В это рубежное, решающее время Некрасов сохранил способность поэтически эволюционировать, двигаться дальше и именно так, чтобы оставаться современным поэтом, стоящим на уровне новых запросов публики, чувствующим ритм жизни, ее фундаментально меняющуюся картину. 1858 и 1859 годы — не самые «урожайные» в творчестве Некрасова, тем не менее в это время он создал ряд произведений, демонстрирующих живое начало его поэзии, его способность открывать в своем таланте новые грани. Такой новой гранью стала злободневность, понимаемая уже не как проповедование ценностей, борьба с пороками и стремление к общественным идеалам, а в буквальном смысле, в каком злободневна газетная заметка, посвященная произошедшему вчера событию.

Поначалу Некрасов отрицательно отнесся к потоку злободневной «обличительной» литературы и к его новому «родоначальнику» — Салтыкову-Щедрину, с «Губернских очерков» которого эта литература, как традиционно считается, в России и началась.
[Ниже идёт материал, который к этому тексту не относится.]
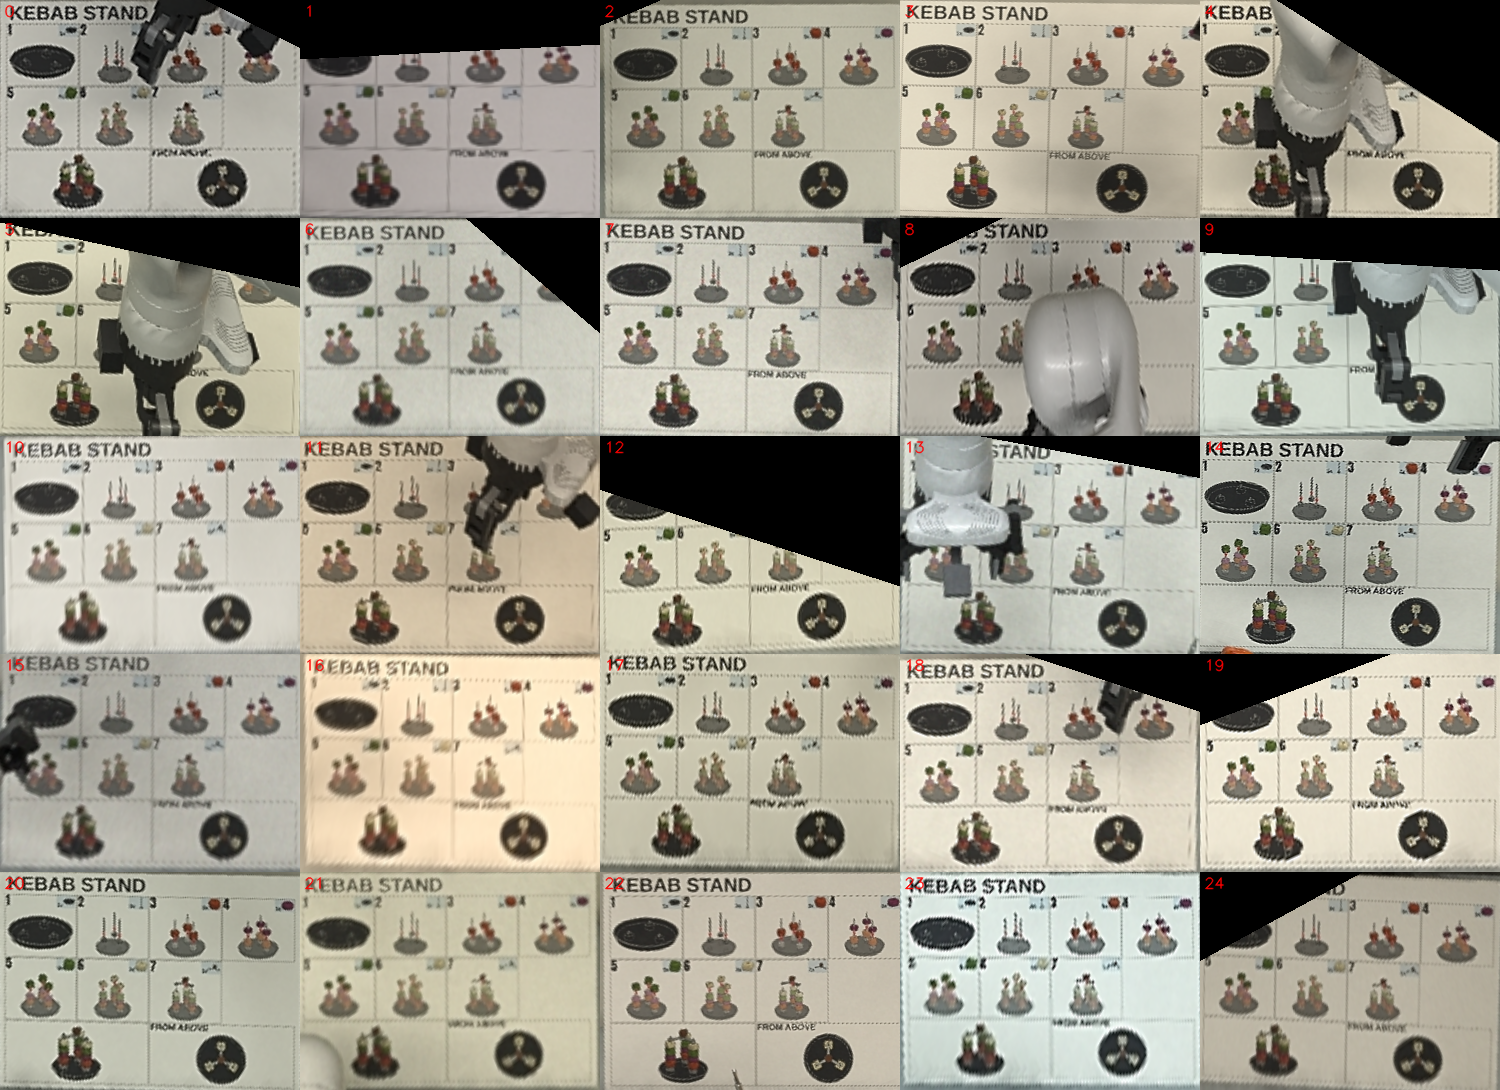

Без большого энтузиазма относились к «обличительству» и молодые вожди «Современника», видевшие в таких «доносах на квартальных» нечто слишком мелочное, не задевающее подлинные мишени — само устройство общества — и даже несправедливо оскорбляющее людей, которые этим строем нравственно и психологически искалечены. Такая литература пародировалась в «Свистке», который отчасти и был затеян для противостояния ей. Тем не менее в «Современнике» вполне активно печатались произведения в духе Щедрина (а с 1858 года — и его самого), поскольку запрос на них существовал в публике и в конечном счете они приносили пользу. Некрасов же увидел в этом запросе на злободневность, «газетную» актуальность проявление смены жизненного ритма общества, ускорения и уплотнения времени. В период реакции и застоя время течет медленно, повседневность заполнена пустяками, настоящие события случаются редко. В ситуации общественного подъема даже мелкие происшествия становятся значимы как часть большой работы и настоящей общественной жизни, подготовки реального дела. Поэтому хроника текущей жизни переставала быть просто описанием «петербургских развлечений» и отдыха на петергофских дачах или констатацией ужаса повседневной жизни, но могла стать «серьезной» сводкой событий, глубоких изменений в обществе.

Этот интерес Некрасова к злободневности проявляется в замысле цикла «номерных сатир», оставшегося незавершенным и распавшегося на несколько произведений, первое из которых — своеобразная поэма «О погоде», законченная только в 1865 году, в которой он создает новый тип стихотворного фельетона, напоминающий его цикл «На улице». Лирический герой не просто бродит по городу и замечает разные происшествия, иронически отстраняясь от них, — он судит, гневается, делает выводы. Мелкие события, которые составляют содержание этих «фельетонов», вымышлены, но типичны. Возникавшее ощущение газетного репортажа — следствие стилистического приема, основанного на имитации разговорного языка, и свободной композиции, сцепления нескольких сценок, объединенных только смежностью мест, где они происходят. По тем же принципам построено и стихотворение «Убогая и нарядная», представлявшееся современникам Некрасова едва ли не вершиной его сатирического творчества, исполненная, по мнению критиков «Северной пчелы» и «Русского инвалида», силы и беспощадности, достойных «нового Ювенала».